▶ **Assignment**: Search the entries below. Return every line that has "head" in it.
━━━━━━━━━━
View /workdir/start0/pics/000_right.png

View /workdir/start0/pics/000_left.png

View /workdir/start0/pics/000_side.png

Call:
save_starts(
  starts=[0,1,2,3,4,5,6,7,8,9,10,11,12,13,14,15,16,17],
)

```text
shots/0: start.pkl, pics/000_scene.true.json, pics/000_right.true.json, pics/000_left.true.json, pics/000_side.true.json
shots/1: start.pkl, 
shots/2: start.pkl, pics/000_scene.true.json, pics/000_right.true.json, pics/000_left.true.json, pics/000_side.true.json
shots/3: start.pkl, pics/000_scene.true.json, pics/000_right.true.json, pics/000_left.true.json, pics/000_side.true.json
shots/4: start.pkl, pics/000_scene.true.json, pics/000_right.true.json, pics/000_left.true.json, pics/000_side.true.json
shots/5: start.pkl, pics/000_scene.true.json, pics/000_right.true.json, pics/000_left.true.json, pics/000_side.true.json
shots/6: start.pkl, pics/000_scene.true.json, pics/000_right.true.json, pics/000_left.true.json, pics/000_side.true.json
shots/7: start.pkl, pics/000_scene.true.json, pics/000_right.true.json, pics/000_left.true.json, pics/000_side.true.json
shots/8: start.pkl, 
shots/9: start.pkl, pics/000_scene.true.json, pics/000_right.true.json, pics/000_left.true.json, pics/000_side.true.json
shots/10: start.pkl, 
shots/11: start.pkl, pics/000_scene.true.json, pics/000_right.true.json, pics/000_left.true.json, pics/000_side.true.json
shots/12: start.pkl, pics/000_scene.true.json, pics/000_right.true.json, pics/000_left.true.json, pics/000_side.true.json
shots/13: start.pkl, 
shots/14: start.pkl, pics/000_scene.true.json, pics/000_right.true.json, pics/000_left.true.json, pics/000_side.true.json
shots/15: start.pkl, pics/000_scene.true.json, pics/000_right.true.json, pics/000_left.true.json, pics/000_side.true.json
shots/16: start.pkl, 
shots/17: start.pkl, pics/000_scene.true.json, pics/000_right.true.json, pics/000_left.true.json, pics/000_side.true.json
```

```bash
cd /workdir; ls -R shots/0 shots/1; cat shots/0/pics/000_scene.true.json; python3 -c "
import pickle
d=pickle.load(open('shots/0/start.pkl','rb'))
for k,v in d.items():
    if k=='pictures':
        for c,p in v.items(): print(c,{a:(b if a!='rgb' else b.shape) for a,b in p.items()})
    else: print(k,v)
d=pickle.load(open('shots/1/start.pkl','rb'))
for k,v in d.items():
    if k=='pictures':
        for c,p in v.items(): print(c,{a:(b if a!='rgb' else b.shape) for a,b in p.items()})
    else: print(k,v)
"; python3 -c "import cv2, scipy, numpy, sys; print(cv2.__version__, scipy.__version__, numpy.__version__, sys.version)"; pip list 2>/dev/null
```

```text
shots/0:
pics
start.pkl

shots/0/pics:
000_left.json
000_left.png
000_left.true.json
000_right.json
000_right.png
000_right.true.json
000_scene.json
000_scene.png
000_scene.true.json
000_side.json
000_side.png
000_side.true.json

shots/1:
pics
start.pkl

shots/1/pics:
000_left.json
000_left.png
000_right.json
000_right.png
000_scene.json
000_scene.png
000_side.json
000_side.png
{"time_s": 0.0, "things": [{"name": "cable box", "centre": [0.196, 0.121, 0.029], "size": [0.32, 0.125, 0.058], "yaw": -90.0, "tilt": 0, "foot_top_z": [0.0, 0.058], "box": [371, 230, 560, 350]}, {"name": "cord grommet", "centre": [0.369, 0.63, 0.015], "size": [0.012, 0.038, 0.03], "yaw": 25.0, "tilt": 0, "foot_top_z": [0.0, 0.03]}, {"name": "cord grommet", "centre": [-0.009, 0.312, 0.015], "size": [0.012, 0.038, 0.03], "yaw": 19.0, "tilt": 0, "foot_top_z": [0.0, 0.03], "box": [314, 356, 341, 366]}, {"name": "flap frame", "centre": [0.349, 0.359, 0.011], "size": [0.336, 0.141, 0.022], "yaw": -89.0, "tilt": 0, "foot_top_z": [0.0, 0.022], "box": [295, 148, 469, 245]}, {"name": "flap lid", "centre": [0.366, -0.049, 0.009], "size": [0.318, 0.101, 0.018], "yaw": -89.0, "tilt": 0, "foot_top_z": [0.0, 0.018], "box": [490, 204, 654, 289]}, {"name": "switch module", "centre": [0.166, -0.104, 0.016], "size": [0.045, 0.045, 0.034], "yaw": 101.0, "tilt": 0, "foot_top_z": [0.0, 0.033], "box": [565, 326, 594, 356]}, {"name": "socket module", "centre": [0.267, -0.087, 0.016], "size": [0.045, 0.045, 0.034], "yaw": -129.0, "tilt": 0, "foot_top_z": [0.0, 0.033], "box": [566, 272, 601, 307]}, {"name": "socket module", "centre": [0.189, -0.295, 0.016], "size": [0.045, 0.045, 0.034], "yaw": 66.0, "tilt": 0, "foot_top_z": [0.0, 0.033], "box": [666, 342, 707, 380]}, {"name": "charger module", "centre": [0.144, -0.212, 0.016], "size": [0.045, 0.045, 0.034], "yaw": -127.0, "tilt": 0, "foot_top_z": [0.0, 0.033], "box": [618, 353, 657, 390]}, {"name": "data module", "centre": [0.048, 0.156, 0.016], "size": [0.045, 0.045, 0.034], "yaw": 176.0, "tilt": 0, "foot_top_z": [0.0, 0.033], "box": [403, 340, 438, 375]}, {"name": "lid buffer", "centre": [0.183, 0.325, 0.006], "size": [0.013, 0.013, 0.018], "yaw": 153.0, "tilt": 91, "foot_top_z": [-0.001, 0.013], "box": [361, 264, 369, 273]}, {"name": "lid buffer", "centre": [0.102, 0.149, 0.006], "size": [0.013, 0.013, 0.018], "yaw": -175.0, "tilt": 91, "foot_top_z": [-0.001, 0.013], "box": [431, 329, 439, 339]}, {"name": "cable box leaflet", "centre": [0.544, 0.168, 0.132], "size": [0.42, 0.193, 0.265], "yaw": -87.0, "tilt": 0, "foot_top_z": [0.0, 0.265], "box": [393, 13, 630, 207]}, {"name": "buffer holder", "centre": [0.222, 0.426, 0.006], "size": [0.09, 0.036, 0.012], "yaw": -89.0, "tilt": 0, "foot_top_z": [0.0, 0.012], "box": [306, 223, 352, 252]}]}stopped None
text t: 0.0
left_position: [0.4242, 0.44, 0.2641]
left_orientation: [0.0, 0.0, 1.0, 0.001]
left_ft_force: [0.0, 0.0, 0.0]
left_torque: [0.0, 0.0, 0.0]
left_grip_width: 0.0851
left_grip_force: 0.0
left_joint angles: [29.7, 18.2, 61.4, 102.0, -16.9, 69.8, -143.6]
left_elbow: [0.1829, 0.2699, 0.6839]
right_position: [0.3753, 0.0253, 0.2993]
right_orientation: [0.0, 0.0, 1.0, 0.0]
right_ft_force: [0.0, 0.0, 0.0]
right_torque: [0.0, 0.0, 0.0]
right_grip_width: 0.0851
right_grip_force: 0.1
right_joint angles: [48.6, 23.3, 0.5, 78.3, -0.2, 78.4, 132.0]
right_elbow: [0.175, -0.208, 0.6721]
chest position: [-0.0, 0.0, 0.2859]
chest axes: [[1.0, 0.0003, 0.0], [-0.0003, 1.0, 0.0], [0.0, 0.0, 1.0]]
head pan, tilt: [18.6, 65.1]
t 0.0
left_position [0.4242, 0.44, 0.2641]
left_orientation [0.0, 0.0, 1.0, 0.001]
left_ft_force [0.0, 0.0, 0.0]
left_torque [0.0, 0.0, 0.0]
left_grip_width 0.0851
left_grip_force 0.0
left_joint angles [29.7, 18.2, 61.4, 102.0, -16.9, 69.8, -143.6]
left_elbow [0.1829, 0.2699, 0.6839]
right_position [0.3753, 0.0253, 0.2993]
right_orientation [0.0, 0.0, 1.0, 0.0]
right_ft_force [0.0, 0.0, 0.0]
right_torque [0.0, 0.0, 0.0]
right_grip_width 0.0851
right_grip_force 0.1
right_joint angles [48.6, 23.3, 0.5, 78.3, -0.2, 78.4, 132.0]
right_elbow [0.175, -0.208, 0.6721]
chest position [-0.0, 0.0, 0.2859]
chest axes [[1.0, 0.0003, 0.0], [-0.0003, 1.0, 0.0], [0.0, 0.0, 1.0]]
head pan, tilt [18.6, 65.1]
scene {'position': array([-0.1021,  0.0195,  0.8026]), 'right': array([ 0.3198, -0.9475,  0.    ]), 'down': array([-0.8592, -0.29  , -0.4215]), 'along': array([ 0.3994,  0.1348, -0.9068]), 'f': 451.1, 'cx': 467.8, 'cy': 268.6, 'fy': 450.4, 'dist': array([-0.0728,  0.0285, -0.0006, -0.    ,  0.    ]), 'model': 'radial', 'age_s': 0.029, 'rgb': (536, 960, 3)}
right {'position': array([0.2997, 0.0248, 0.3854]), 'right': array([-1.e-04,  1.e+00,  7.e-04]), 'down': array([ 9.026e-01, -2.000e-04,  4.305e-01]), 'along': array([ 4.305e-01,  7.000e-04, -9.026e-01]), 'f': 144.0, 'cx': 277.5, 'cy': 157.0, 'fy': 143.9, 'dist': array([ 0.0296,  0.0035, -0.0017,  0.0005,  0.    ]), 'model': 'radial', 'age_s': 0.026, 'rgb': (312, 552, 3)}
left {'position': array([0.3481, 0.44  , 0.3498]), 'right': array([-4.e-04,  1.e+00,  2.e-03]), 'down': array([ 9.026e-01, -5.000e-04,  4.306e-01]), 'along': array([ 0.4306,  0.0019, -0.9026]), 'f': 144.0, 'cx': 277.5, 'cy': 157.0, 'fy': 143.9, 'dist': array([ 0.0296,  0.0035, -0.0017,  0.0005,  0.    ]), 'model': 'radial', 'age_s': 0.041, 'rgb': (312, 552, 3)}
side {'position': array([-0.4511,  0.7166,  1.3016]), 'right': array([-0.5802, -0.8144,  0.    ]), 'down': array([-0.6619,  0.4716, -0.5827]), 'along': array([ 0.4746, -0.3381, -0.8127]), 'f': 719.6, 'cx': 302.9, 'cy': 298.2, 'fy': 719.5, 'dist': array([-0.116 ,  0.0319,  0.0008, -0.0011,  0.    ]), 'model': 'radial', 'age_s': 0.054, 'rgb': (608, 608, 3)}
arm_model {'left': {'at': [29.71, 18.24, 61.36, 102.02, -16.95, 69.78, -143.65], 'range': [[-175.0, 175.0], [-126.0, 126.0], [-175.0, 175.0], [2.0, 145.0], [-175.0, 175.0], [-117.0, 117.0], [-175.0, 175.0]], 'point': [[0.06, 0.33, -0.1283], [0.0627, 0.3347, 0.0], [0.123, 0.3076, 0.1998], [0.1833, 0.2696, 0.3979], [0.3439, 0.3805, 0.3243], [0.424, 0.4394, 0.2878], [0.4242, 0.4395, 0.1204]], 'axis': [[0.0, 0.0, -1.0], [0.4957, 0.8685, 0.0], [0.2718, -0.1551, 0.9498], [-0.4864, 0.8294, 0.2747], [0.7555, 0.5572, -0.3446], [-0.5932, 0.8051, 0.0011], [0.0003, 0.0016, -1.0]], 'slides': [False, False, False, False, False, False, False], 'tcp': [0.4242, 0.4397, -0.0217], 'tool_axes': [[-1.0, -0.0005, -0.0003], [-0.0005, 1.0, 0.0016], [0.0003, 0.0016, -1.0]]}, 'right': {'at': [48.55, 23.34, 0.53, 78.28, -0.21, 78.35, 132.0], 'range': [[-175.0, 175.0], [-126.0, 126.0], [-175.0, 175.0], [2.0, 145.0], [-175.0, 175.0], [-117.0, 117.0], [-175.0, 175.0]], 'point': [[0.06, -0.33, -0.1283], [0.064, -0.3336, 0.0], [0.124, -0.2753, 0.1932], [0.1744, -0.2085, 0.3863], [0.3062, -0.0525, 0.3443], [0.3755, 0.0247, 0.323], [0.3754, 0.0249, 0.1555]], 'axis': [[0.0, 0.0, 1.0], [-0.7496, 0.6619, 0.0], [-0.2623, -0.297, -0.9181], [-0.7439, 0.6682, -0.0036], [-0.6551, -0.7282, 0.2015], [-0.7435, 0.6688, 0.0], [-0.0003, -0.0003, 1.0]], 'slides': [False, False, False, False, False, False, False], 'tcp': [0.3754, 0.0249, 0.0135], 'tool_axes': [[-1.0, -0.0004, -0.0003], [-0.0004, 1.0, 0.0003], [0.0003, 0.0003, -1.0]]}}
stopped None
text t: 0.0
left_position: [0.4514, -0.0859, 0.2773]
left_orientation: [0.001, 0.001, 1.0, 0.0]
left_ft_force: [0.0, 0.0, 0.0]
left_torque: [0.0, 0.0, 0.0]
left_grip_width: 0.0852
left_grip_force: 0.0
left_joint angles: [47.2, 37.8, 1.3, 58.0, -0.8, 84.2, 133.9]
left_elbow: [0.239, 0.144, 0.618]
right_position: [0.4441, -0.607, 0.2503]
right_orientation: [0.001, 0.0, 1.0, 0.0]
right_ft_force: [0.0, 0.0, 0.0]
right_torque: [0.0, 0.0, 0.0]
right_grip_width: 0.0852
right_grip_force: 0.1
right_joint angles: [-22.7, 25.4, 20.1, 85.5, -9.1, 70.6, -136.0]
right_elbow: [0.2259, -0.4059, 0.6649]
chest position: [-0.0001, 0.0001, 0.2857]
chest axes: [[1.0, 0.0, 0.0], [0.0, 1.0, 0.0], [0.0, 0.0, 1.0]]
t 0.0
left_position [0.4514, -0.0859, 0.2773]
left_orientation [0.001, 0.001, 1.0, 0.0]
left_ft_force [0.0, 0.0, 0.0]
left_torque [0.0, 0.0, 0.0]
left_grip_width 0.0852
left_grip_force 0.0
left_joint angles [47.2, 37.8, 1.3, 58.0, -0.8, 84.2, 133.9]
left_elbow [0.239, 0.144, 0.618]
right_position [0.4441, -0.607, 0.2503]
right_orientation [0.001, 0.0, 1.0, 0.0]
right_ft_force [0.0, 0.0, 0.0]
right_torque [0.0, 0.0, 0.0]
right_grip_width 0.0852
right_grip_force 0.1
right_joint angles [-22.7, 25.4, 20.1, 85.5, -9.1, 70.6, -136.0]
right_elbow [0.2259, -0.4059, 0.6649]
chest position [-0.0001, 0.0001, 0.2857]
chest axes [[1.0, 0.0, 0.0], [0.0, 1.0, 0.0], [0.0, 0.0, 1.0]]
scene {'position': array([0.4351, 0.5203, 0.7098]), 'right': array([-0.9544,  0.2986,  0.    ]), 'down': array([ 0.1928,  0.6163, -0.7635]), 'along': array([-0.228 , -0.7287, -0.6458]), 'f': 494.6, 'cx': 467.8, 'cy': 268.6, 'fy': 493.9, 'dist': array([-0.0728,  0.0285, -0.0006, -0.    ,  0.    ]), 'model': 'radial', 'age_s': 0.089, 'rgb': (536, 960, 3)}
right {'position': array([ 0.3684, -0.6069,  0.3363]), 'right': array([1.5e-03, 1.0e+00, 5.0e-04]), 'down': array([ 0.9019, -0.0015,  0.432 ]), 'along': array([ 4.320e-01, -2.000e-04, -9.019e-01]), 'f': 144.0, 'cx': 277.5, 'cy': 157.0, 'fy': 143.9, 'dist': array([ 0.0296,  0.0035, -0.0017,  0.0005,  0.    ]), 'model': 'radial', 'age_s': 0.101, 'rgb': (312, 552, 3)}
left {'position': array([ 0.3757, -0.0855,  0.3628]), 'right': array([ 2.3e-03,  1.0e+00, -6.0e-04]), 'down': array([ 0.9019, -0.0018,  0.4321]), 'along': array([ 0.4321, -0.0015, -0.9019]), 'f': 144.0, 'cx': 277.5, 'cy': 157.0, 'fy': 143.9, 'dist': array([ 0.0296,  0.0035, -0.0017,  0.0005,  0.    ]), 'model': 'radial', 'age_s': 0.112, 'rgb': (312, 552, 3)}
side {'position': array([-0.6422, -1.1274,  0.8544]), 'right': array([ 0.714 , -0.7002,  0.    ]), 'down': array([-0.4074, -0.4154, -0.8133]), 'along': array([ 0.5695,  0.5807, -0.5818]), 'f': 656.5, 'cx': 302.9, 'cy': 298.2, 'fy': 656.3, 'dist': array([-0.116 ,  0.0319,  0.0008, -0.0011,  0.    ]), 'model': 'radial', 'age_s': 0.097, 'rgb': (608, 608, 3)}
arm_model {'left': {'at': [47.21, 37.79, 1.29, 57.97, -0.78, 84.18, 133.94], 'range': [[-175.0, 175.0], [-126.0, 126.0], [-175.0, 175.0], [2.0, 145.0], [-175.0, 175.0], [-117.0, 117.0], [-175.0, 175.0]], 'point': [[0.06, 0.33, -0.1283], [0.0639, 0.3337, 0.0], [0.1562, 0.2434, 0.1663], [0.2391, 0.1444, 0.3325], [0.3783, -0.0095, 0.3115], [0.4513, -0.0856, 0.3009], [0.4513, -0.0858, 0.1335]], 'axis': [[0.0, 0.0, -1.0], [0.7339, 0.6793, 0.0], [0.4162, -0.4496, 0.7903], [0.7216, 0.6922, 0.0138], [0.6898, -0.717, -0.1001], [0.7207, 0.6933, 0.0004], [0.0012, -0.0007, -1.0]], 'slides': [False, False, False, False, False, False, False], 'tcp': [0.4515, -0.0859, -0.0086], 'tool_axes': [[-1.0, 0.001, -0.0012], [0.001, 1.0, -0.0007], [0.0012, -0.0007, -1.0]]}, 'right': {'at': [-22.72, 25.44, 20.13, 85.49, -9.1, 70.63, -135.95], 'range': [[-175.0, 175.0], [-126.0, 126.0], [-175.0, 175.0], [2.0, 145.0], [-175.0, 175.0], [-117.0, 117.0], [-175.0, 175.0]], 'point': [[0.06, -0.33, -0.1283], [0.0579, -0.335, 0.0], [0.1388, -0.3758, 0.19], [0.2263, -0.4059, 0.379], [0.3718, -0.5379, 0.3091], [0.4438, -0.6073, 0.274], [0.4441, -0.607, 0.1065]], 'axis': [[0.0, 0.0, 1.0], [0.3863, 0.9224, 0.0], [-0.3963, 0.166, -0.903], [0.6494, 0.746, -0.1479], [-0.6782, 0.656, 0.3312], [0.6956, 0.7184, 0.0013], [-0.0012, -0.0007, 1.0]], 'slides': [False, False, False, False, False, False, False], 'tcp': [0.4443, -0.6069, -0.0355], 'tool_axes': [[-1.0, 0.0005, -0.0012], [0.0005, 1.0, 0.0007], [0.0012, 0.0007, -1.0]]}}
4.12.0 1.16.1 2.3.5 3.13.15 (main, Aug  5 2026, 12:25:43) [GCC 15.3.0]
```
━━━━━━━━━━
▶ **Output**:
head pan, tilt: [18.6, 65.1]
head pan, tilt [18.6, 65.1]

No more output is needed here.